Emmanuel Macron a annoncé lundi soir la vaccination obligatoire contre le Covid-19 des soignants sous peine de sanctions, mais aussi des professionnels amenés à se retrouver au contact de personnes âgées ou fragiles. En parallèle, l’utilisation du pass sanitaire sera élargie à de nombreux lieux publics à partir du mois d’août, une manière de pousser le reste de la population à se faire vacciner alors que l’épidémie de Covid-19 repart à la hausse sous l’effet du variant Delta. "Il n’y a pas d’obligation vaccinale, il y a une incitation maximale", a tenu à nuancer sur Europe 1 mardi matin Gabriel Attal, le porte-parole du gouvernement.

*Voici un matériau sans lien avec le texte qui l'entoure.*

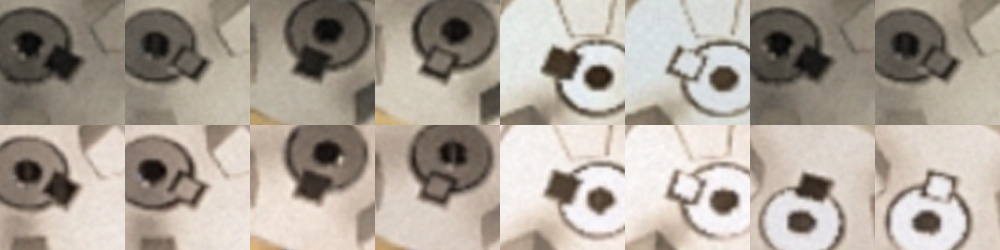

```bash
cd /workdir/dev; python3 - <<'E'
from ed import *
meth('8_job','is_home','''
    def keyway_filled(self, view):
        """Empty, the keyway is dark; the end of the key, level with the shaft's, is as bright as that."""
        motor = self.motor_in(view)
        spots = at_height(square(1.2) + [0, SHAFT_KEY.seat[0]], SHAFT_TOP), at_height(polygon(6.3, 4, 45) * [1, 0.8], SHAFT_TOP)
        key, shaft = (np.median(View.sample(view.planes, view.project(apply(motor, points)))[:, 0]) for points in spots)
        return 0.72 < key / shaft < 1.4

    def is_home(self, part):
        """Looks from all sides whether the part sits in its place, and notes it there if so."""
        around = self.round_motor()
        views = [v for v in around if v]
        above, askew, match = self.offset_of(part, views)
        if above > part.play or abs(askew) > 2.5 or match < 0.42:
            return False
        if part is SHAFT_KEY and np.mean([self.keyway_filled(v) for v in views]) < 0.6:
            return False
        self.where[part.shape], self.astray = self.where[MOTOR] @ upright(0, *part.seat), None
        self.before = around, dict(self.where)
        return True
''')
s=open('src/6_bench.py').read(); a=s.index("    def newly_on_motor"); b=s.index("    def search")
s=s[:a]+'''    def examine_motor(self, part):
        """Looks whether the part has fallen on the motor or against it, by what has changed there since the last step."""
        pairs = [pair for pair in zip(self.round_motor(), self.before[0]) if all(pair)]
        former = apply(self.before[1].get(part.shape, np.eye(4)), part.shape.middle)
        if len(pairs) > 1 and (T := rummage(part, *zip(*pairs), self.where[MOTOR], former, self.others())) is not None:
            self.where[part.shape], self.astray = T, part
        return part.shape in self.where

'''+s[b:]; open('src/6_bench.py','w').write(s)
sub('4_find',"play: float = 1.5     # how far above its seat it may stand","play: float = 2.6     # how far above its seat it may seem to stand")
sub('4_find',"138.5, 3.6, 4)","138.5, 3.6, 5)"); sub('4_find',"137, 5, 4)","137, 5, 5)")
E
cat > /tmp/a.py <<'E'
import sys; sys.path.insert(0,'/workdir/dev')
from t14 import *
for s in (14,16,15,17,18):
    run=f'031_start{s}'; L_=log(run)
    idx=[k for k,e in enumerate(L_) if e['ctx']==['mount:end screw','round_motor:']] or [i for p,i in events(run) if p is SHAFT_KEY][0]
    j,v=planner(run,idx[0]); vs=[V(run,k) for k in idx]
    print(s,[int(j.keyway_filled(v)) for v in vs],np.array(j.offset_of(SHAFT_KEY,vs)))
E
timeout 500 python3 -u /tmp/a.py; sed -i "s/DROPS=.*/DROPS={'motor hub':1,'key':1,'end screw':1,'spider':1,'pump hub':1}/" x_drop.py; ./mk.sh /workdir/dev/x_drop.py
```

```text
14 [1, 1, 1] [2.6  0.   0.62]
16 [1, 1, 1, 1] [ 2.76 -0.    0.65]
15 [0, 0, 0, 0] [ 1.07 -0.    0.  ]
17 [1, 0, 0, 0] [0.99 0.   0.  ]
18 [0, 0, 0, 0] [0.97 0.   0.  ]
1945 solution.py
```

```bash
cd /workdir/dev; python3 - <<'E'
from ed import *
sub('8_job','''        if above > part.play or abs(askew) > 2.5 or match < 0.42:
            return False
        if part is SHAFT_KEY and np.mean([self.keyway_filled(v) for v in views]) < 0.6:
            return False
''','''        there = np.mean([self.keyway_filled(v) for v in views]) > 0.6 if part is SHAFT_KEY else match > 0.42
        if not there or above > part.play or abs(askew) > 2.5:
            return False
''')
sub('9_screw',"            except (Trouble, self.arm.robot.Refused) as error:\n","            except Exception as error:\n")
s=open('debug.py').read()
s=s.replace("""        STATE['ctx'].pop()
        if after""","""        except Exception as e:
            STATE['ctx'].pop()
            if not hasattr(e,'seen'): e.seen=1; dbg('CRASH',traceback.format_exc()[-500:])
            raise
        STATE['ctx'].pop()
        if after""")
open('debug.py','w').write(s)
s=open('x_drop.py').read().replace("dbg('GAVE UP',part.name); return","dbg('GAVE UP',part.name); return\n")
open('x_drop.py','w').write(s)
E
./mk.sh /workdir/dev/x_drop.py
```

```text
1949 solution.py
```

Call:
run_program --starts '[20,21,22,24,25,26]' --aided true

"On ne peut pas faire peser sur des personnes qui se sont fait vacciner des contraintes liées à une reprise épidémique qui serait le fait de personnes qui ne se sont pas fait vacciner", explique Gabriel Attal. "Avec le risque de la quatrième vague, un variant Delta nettement plus contagieux, on n’a plus vraiment le temps de douter. Il faut y aller !", enjoint-il.

À ce stade néanmoins, le gouvernement n’écarte pas l’idée d'élargir la vaccination obligatoire à l’ensemble de la population, en fonction de l’évolution de l’épidémie. "On ne peut pas exclure à l’avenir un variant encore plus contagieux, il faut laisser des portes ouvertes", plaide notre invité.

"Les employeurs seront chargés du contrôle"

Pour les personnels dont l'obligation sera prochainement effective, de quelle manière seront-ils contrôlés ? "Les employeurs seront chargés du contrôle", explique Gabriel Attal. "Pour ce qui est d’un soignant dans un établissement hospitalier, c’est la direction de l’hôpital qui devra contrôler, pour un professionnel de santé libéral c’est l’ARS et la caisse primaire d’Assurance maladie qui devront faire le contrôle", détaille-t-il.

Preuve que l'allocution d'Emmanuel Macron a eu l'effet escompté : dans la soirée de lundi, quelque 20.000 rendez-vous par minute ont été pris sur la plateforme de réservations Doctolib, qui a enregistré sur l'ensemble de la journée 926.000 rendez-vous pour une première dose, un record.